Subject to the discussion below under “Backup Withholding Tax and Information Reporting Requirements,” if you are a Non-U.S. Holder, you will not be subject to United States federal income, or withholding, tax on any gain realized on the sale or exchange of your ADSs unless:
•such gain is effectively connected with your conduct of a trade or business in the United States (and, if required by an applicable income tax treaty, is attributable to a permanent establishment or fixed base); or
•you are an individual and have been present in the United States for 183 days or more in the taxable year of such sale or exchange and certain other conditions are met.
Passive Foreign Investment Company Considerations
A non-U.S. corporation will be classified as a “passive foreign investment company,” or a PFIC, for United States federal income tax purposes for any taxable year in which, after applying certain look-through rules, either
•at least 75% of its gross income is “passive income;” or
•at least 50% of the average value of its gross assets is attributable to assets that produce “passive income” or are held for the production of passive income.
Passive income for this purpose includes dividends, interest, royalties, rents, gains from commodities and securities transactions and the excess of gains over losses from the disposition of assets which produce passive income, including amounts derived by reason of the investment of funds raised in offerings of the ADSs. If a non-U.S. corporation owns at least 25% by value of the stock of another corporation, the non-U.S. corporation is treated for purposes of the PFIC tests as owning its proportionate share of the assets of the other corporation and as receiving directly its proportionate share of the other corporation’s income.
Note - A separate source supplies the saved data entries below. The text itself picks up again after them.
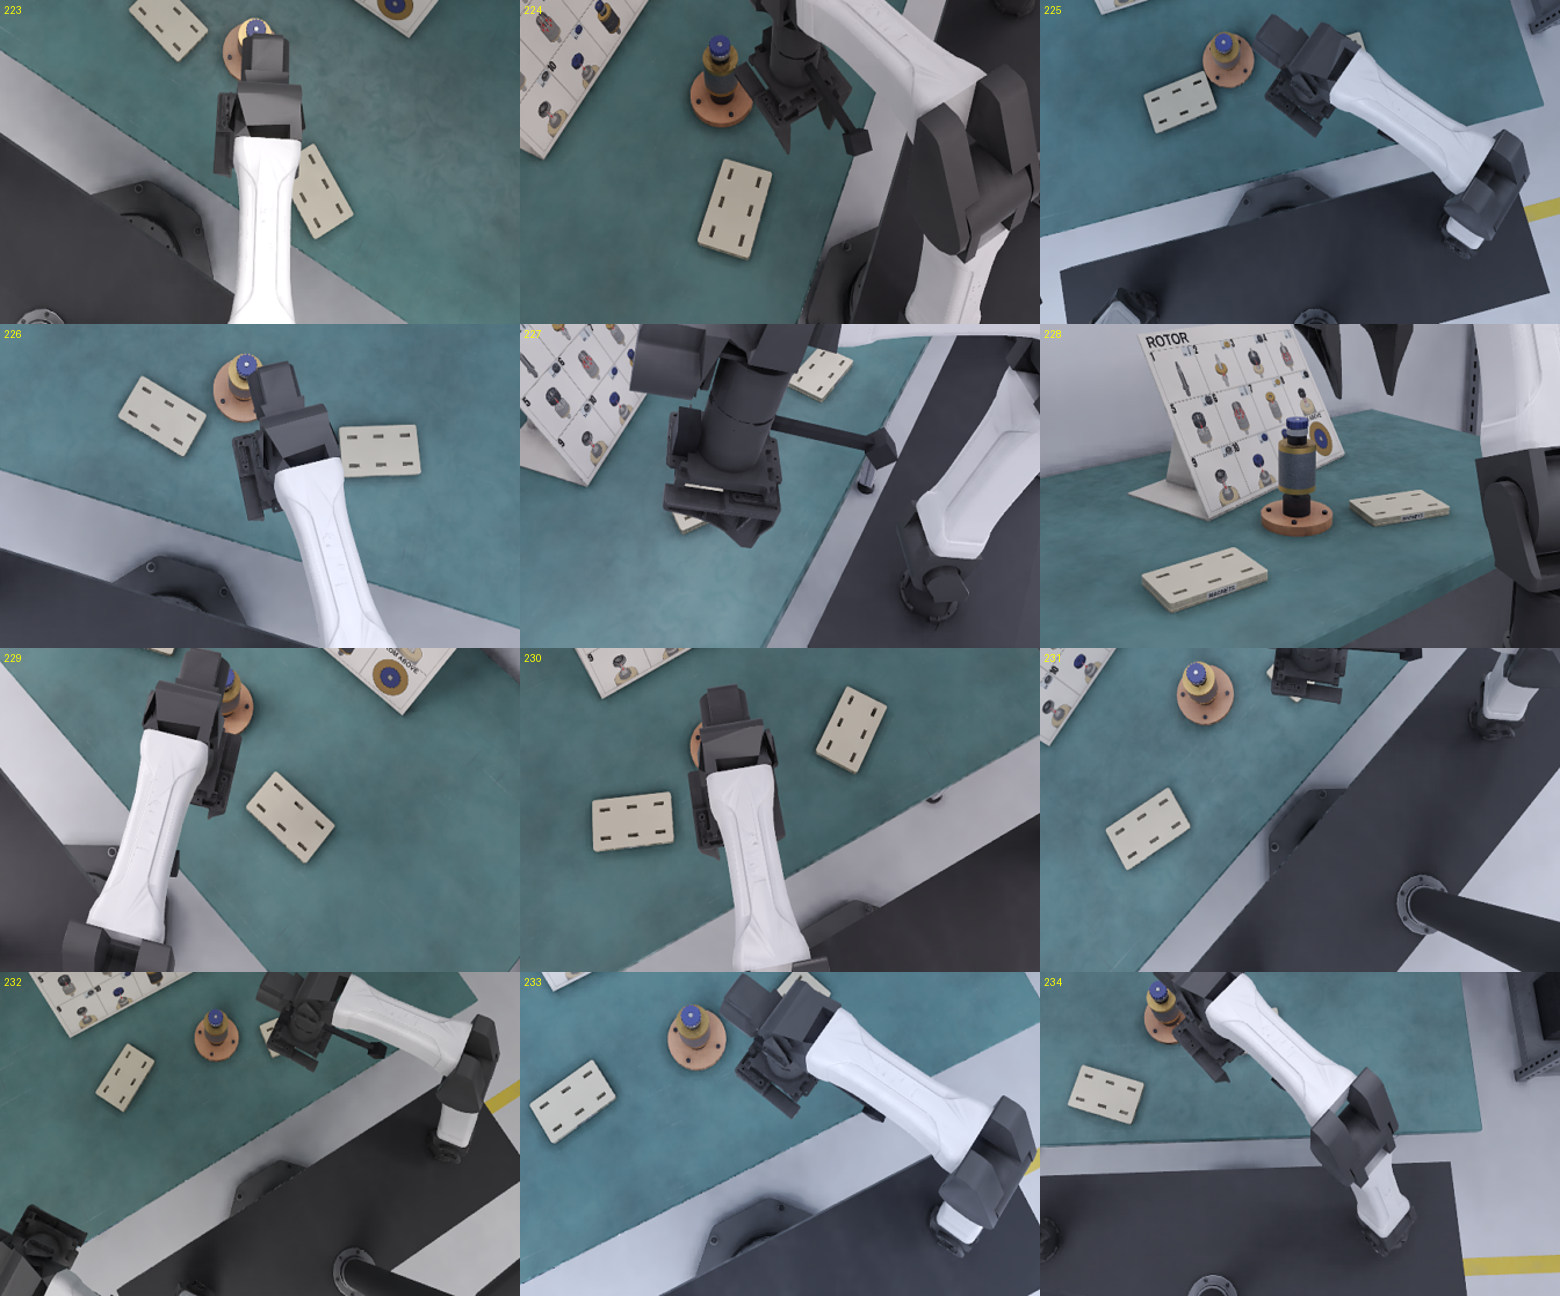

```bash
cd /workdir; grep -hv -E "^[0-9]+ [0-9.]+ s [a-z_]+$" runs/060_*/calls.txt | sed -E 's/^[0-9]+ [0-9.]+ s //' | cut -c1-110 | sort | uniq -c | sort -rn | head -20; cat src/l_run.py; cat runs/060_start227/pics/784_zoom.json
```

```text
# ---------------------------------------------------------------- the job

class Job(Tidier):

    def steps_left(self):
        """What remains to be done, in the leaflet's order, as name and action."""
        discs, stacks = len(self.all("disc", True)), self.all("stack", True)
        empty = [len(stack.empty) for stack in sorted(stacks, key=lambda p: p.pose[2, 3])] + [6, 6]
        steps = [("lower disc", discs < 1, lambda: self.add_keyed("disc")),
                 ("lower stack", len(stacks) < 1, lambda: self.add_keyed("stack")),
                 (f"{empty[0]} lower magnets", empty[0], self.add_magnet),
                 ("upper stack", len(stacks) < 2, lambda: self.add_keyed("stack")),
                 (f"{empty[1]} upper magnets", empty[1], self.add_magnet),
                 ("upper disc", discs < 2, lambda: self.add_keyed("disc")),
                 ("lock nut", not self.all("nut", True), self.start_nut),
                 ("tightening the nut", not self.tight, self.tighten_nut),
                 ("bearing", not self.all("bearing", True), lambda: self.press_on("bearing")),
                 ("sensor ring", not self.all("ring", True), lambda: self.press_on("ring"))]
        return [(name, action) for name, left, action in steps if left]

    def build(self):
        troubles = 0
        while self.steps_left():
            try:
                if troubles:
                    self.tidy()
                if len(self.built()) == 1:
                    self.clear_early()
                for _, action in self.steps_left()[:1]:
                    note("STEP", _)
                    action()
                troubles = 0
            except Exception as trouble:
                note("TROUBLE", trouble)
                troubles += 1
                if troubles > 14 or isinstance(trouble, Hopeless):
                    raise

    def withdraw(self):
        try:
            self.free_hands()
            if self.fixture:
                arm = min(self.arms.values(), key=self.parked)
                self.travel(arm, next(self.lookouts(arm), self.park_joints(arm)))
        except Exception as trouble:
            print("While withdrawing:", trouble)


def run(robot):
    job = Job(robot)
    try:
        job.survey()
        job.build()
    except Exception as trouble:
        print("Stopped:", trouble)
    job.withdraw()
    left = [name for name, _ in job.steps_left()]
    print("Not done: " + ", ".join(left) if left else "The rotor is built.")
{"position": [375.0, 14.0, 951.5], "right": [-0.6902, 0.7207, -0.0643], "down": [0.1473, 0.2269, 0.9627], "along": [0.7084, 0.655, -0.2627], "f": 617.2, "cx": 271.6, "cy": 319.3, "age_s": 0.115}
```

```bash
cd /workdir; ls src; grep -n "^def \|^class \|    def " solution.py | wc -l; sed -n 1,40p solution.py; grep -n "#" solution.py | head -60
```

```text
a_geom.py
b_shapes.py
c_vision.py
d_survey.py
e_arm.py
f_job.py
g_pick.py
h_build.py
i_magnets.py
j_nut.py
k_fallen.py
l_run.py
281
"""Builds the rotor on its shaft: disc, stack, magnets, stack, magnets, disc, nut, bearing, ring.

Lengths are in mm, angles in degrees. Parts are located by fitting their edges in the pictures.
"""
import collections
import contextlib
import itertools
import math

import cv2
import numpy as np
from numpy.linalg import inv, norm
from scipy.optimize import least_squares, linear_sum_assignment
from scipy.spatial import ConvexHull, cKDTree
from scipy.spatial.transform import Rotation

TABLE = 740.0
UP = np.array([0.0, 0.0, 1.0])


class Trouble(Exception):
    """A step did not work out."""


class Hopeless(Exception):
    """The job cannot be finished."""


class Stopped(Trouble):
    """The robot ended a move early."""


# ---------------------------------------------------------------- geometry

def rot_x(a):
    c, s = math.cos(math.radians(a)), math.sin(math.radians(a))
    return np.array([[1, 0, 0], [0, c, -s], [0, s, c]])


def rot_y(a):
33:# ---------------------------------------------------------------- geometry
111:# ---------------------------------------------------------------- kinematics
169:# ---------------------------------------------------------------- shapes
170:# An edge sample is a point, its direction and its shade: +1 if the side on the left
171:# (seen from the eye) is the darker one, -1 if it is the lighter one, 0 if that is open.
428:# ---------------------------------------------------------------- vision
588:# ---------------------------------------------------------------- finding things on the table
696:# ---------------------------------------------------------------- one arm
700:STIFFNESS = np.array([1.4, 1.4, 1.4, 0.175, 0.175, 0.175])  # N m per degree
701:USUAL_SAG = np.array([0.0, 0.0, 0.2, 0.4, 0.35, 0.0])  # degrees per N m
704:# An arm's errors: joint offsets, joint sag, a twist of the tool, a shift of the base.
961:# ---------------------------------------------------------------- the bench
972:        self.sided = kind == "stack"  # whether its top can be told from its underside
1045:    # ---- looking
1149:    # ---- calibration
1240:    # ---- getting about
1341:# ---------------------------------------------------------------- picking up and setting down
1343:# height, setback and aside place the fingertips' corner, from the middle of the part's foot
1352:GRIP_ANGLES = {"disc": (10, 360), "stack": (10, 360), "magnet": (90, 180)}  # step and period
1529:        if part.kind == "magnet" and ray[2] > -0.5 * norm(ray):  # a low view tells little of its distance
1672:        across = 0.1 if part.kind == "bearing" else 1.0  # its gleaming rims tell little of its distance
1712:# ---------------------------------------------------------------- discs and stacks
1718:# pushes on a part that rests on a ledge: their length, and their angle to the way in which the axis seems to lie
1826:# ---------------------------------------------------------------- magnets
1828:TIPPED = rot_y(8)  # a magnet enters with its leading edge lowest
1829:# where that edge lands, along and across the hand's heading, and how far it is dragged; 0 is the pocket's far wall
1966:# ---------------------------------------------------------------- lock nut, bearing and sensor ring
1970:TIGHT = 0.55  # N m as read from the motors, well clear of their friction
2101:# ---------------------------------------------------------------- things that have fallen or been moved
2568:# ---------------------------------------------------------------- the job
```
Based on the character of our gross income and the average value of our passive assets relative to the gross value of our assets for the taxable year ended December 31, 2024, we do not believe we were a PFIC for 2024. Because PFIC status is determined annually based on our income, assets and activities for the entire taxable year, it is not possible to determine whether we will be characterized as a PFIC for 2025 or any other future year until after the close of that year and our PFIC status may change from year to year. In addition, because the market price of the ADSs (which has fluctuated and is likely to fluctuate in the future) may affect the determination of whether we are a PFIC, it is difficult to predict whether we will be a PFIC for the current taxable year or any future year and there can be no assurance that we will not be a PFIC for any taxable year. If our market capitalization declines while we hold a substantial amount of cash and cash-equivalents for any taxable year we may be a PFIC for that taxable year. Under the income test, our status as a PFIC depends on the composition of our income for the relevant taxable year
which will depend on the transactions we enter into in the future and our corporate structure. The composition of our income and assets is also affected by how we spend the cash we raise in any offering, including this offering. Even if we determine that we are not a PFIC after the close of a taxable year, there can be no assurance that the IRS will agree with our conclusion. Furthermore, because there are uncertainties in the application of the relevant rules, it is possible that the IRS may challenge our classification of certain income and assets as nonpassive or our valuation of our tangible and intangible assets, each of which may result in us being treated as a PFIC for any prior taxable year or us becoming a PFIC for our current taxable year or any future taxable years. Accordingly, our U.S. counsel expresses no opinion with respect to our PFIC status for any prior, the current, or any future taxable year.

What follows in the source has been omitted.